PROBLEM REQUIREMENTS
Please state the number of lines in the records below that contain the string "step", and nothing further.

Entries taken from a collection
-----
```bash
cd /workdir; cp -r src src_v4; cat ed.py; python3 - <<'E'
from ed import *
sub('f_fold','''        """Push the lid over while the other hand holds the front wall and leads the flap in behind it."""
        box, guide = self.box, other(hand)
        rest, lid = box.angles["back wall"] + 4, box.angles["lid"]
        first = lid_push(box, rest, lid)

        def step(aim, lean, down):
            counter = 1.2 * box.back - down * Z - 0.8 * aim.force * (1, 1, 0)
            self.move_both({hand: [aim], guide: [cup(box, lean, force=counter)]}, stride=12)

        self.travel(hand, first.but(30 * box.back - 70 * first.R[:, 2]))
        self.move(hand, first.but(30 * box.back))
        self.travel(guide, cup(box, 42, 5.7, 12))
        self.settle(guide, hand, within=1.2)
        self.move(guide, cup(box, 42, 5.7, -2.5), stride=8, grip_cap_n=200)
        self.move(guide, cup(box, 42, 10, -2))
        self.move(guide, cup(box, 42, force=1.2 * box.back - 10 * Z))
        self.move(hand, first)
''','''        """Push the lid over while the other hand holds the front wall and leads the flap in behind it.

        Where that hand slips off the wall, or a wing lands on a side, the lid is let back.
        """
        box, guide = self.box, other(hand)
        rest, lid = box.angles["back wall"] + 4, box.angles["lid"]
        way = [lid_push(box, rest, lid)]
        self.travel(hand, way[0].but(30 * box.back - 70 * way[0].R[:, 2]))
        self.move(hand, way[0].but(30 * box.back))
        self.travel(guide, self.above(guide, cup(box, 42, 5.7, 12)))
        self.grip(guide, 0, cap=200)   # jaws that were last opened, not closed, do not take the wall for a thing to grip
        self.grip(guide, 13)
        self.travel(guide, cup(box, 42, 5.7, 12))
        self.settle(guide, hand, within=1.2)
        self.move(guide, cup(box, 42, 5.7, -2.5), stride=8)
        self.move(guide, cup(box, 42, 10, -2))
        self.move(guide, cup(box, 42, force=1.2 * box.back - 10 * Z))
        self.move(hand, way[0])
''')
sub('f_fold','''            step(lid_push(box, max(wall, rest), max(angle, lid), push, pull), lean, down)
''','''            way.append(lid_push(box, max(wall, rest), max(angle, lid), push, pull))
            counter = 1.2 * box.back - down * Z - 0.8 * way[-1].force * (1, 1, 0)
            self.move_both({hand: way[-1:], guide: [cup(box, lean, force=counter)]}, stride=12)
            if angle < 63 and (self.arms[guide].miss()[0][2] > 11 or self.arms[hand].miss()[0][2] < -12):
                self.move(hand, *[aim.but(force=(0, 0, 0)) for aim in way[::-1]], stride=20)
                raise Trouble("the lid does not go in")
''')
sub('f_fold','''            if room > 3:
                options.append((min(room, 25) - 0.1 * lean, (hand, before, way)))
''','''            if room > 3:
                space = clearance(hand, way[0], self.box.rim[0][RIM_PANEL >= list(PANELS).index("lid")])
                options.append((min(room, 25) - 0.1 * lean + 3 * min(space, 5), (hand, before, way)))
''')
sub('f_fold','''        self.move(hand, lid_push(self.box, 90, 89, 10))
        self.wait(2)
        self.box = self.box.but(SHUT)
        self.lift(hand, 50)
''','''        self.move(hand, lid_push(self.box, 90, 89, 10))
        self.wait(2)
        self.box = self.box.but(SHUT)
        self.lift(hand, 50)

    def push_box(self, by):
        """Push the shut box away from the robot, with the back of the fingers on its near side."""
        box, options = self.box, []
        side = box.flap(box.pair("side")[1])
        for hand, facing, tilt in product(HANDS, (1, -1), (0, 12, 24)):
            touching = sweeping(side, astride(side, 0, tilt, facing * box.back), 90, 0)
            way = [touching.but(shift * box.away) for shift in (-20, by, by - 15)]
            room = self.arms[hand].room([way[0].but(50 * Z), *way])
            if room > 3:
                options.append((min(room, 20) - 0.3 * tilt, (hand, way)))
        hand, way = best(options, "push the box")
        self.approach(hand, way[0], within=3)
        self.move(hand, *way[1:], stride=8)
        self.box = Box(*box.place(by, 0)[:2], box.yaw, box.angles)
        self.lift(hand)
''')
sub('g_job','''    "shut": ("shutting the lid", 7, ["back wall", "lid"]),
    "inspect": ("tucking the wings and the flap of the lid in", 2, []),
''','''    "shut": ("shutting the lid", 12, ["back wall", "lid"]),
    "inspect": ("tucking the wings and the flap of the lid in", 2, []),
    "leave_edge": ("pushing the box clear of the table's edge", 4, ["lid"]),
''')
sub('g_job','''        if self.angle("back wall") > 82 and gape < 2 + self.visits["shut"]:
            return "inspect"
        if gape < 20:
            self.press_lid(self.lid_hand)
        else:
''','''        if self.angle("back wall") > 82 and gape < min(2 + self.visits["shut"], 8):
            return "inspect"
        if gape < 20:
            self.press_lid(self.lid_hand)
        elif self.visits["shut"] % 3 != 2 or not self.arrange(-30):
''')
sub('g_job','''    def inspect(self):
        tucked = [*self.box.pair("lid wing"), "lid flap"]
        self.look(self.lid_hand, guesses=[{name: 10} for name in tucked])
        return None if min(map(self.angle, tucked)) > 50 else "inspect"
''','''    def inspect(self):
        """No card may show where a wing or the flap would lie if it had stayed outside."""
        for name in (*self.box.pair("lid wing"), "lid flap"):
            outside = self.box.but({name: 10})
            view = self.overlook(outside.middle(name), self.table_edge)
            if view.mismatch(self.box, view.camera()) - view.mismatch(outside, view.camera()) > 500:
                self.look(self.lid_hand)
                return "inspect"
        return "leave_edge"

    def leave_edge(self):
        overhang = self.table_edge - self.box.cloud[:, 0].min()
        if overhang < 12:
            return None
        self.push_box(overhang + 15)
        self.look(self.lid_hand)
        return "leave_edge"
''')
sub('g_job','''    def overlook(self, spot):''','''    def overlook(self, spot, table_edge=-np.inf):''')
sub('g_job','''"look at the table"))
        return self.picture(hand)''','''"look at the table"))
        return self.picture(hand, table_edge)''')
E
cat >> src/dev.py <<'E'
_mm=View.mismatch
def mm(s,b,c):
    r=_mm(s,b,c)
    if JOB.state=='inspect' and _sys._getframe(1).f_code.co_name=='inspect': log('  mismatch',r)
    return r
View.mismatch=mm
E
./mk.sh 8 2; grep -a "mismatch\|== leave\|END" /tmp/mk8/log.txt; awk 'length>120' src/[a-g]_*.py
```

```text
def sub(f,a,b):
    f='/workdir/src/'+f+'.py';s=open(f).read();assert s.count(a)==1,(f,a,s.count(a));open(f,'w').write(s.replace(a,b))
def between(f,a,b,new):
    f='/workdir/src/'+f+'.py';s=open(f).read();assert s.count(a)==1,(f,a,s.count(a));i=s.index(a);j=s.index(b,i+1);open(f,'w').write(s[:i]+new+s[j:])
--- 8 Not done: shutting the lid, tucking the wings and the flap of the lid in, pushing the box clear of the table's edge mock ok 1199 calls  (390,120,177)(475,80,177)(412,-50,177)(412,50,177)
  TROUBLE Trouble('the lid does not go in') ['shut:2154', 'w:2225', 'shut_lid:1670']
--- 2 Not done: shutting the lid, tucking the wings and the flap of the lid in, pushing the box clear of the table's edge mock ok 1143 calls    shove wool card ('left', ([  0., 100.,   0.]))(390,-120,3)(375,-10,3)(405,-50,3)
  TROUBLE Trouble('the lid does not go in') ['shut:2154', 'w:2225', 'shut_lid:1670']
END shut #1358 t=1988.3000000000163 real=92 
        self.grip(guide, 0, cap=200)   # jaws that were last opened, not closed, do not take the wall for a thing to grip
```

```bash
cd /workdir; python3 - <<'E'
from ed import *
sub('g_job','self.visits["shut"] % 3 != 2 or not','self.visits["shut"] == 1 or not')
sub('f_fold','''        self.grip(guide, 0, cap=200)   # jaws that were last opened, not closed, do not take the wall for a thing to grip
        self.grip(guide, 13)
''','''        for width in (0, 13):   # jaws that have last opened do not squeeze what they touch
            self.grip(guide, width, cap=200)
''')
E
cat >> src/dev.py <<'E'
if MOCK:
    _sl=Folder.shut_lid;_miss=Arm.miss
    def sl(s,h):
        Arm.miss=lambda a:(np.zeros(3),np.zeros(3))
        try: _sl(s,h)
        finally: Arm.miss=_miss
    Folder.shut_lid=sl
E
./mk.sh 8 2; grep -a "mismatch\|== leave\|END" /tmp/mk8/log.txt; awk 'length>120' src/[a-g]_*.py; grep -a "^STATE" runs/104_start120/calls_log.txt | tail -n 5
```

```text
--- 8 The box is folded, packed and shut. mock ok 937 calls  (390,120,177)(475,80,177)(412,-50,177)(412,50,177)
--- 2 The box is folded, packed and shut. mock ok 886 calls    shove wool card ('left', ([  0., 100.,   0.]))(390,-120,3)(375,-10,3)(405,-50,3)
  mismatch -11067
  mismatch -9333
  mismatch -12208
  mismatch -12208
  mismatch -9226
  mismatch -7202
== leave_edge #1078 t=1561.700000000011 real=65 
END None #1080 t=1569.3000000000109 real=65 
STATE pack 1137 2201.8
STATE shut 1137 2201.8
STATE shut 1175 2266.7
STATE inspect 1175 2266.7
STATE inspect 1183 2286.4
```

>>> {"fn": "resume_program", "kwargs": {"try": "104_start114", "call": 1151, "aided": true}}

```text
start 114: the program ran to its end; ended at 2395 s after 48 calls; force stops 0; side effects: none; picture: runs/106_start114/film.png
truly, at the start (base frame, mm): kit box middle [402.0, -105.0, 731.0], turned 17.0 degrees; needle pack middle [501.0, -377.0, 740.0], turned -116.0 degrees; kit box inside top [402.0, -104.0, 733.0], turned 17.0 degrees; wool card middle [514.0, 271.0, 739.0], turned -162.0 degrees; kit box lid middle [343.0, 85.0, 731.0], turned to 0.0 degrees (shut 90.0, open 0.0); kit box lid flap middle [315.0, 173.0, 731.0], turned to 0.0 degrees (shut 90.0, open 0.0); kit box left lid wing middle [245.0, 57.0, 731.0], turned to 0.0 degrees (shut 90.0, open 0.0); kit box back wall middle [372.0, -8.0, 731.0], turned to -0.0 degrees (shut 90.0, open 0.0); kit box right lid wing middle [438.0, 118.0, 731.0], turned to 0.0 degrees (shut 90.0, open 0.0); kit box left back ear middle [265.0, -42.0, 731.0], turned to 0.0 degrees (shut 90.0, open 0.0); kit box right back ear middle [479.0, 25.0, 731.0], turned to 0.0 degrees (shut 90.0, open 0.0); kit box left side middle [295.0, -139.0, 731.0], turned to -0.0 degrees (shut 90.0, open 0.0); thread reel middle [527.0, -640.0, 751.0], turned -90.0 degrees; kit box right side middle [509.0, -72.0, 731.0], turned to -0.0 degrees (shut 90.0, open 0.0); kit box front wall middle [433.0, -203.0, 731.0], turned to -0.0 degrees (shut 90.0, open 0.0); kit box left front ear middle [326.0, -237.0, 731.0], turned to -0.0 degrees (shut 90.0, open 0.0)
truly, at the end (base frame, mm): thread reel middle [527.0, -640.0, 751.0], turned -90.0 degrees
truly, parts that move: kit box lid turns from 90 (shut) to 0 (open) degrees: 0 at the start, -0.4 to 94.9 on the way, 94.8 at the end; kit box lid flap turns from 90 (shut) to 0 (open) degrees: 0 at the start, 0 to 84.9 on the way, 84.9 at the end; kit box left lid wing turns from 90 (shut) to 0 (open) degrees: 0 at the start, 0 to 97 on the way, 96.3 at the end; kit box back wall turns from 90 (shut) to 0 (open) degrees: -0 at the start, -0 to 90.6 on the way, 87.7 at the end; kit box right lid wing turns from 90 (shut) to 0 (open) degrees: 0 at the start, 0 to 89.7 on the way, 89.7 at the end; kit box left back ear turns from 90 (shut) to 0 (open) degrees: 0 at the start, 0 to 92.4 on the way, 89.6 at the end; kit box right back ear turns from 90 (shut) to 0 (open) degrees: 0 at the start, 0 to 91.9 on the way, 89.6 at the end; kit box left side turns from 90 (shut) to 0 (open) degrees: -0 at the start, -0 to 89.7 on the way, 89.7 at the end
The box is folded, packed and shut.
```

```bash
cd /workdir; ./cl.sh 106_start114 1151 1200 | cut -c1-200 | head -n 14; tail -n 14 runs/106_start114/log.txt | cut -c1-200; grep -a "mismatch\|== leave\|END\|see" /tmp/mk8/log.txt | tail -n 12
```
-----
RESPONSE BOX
2